いつぞやのテレビで見たニュース速報が脳裏をかすめていく。他人事だと楽観してラーメンを啜っていた自分が恥ずかしくなった。他人事であることには変わりないが、それなりに仲良くなった手前、おれにも何かしてやれることはないかとずっと思案し続けている。

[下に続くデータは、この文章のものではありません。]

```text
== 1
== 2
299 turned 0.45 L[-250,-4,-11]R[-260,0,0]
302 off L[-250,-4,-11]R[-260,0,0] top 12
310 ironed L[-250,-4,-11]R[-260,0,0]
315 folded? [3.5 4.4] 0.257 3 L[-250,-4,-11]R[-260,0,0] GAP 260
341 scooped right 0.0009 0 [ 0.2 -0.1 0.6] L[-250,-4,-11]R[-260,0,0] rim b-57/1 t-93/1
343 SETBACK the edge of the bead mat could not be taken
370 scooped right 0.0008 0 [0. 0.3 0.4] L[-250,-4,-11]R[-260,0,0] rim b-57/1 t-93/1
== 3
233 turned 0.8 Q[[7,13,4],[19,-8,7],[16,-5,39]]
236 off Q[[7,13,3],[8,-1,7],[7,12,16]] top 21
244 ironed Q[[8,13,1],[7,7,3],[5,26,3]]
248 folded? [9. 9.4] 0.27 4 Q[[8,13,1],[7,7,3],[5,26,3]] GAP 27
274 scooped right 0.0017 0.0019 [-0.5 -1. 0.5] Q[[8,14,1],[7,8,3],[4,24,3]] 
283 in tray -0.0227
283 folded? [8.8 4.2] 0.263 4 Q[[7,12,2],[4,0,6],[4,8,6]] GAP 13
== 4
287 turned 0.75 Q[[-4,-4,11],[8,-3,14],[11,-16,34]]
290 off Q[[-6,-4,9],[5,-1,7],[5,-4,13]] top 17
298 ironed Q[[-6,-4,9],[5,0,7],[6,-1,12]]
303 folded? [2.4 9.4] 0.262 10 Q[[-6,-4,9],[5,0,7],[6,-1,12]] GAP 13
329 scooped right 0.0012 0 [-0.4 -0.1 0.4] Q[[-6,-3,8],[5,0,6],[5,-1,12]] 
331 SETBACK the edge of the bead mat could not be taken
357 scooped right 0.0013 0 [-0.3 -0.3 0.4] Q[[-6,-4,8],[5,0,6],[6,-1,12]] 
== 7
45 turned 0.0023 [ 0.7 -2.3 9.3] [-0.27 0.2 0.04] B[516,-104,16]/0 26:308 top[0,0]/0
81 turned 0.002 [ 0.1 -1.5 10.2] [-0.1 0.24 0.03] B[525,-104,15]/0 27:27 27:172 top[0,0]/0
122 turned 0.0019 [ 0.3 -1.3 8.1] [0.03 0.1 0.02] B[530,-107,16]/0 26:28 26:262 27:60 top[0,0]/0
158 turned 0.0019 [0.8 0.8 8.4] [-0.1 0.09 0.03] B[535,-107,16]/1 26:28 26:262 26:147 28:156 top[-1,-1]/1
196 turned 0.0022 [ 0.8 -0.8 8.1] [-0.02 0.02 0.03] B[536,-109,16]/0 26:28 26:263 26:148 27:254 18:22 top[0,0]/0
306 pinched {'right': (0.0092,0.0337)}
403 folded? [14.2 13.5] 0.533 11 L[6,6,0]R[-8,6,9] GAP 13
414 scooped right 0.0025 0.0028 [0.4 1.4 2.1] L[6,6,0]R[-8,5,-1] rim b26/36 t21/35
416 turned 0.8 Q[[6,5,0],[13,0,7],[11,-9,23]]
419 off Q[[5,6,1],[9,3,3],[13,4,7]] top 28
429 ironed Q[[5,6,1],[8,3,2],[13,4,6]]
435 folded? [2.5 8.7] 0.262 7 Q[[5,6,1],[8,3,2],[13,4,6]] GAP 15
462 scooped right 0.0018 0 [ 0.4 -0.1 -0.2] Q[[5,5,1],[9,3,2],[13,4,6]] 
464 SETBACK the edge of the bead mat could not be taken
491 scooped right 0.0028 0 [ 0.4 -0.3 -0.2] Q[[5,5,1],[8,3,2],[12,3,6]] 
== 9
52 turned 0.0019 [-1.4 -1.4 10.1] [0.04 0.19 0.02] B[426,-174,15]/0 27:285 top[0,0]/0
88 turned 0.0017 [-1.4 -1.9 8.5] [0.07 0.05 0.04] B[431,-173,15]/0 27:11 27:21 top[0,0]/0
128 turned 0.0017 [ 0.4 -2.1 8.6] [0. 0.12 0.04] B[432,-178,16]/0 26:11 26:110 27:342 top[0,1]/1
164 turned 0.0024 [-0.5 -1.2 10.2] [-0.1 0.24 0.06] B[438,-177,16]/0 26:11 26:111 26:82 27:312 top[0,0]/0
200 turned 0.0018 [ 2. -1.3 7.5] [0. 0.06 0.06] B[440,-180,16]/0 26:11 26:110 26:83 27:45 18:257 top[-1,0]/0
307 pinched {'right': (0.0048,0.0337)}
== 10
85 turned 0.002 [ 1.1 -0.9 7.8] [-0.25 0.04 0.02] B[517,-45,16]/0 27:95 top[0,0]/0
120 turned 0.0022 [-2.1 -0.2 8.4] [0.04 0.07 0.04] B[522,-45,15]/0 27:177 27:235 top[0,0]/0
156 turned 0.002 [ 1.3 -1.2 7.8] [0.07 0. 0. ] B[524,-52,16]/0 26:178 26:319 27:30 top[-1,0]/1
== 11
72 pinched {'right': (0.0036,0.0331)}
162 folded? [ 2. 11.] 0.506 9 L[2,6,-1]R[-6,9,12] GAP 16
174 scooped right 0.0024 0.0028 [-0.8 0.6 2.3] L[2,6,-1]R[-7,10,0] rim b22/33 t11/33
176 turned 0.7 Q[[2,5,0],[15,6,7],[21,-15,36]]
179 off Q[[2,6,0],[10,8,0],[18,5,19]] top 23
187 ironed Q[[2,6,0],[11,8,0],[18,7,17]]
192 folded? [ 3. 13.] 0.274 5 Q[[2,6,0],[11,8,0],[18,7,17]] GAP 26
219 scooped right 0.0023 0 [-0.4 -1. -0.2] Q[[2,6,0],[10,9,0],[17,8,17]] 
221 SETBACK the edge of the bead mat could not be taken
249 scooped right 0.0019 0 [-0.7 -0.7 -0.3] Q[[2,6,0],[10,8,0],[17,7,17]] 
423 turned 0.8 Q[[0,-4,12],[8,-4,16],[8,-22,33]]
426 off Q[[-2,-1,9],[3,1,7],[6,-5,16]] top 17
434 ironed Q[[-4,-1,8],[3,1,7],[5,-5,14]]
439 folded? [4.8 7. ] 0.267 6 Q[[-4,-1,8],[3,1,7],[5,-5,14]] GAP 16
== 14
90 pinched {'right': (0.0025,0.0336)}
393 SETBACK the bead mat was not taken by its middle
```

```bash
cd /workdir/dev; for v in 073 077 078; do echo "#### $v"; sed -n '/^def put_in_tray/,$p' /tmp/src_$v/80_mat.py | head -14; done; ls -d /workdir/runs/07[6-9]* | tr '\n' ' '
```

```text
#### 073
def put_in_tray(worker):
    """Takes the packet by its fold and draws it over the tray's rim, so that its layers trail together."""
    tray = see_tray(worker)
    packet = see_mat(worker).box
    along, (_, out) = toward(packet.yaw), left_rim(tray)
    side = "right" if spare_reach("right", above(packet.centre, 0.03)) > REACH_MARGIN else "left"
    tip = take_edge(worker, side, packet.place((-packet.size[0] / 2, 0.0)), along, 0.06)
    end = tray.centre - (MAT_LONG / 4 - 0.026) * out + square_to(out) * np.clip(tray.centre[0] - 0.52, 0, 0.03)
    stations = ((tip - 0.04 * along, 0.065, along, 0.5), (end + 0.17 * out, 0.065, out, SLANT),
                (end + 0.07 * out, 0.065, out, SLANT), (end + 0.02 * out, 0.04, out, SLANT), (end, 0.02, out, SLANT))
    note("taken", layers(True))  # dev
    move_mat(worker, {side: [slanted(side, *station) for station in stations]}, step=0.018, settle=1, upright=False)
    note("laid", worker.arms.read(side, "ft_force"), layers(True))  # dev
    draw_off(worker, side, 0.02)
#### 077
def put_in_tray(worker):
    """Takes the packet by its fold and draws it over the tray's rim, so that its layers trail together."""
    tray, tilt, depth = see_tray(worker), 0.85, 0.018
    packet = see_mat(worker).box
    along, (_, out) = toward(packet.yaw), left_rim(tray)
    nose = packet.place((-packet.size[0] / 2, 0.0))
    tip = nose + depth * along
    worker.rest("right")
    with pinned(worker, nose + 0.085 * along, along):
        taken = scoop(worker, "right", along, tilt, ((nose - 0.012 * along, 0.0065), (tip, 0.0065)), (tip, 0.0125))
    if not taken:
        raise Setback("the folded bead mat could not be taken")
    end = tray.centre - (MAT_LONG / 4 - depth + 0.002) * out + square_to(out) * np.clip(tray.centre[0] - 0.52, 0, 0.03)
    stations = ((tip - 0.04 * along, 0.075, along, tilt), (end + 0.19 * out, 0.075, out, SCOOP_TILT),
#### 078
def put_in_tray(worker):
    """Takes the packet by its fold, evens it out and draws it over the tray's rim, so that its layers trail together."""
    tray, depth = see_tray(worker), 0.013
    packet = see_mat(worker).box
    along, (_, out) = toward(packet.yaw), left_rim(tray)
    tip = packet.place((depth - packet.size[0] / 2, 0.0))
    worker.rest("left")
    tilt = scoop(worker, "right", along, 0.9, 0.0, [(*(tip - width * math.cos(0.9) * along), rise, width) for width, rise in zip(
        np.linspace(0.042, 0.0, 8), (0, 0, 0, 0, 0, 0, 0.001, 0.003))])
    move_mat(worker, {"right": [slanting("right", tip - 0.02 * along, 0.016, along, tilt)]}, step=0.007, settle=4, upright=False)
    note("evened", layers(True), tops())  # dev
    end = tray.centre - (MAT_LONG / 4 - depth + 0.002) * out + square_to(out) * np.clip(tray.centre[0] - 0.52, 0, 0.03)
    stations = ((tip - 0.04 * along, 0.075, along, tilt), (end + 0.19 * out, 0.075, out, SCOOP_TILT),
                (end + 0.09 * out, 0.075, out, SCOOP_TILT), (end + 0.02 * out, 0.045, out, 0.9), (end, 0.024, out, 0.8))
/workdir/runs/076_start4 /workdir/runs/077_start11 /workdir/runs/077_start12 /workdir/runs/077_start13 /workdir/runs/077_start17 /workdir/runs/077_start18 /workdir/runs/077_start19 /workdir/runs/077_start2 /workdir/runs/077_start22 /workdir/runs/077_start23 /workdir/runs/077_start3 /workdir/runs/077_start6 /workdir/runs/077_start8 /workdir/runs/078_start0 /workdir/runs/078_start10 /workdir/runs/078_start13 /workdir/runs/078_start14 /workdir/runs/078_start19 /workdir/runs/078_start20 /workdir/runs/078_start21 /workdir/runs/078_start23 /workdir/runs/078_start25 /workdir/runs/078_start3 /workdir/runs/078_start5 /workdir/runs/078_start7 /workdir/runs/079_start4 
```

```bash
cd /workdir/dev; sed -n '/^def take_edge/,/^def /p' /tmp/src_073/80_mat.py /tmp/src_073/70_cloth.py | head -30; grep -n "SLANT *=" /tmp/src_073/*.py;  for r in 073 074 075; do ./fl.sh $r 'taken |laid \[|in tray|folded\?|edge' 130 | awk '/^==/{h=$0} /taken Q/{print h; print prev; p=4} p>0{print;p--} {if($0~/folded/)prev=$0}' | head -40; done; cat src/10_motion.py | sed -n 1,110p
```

 なにかあるなら言ってください、という鴇田の声に顔を上げた。俺の煮え切らない言動に違和感を覚えたのか、まっすぐに俺の目を見据えている。
なぁ、鴇田、気づいているか? お前は小羽を一番近くで支えてきたけどさ。お前自身、そいつの不幸を自分の背骨に組み込んじまっているかもしれないんだぜ。

「小羽の親父さんが亡くなった」

 もったいぶったおれの告白に、鴇田の瞳が震えた。

「四日前だ。心筋梗塞による心不全だそうで、小羽が面会に行った日の翌日だったらしい」

 鴇田は一度だけ小羽を見下ろし、もう一度おれの顔を見た。まだ、信じられないという表情をしている。事件の起きた日、血だらけの小羽にずっと寄り添っていたのが鴇田であることは既に彼女から聞いていた。もしかすると、親父さんが獄中死した責任の一端は自分にあるのではないか、ということまで考えてしまうかもしれない。

「小羽は、知っているんですか」

 絞り出すように問いかけられ、三日前の駅での経緯を話した。彼は視線をテーブルに落としたまま、耐えるような表情で聞いていた。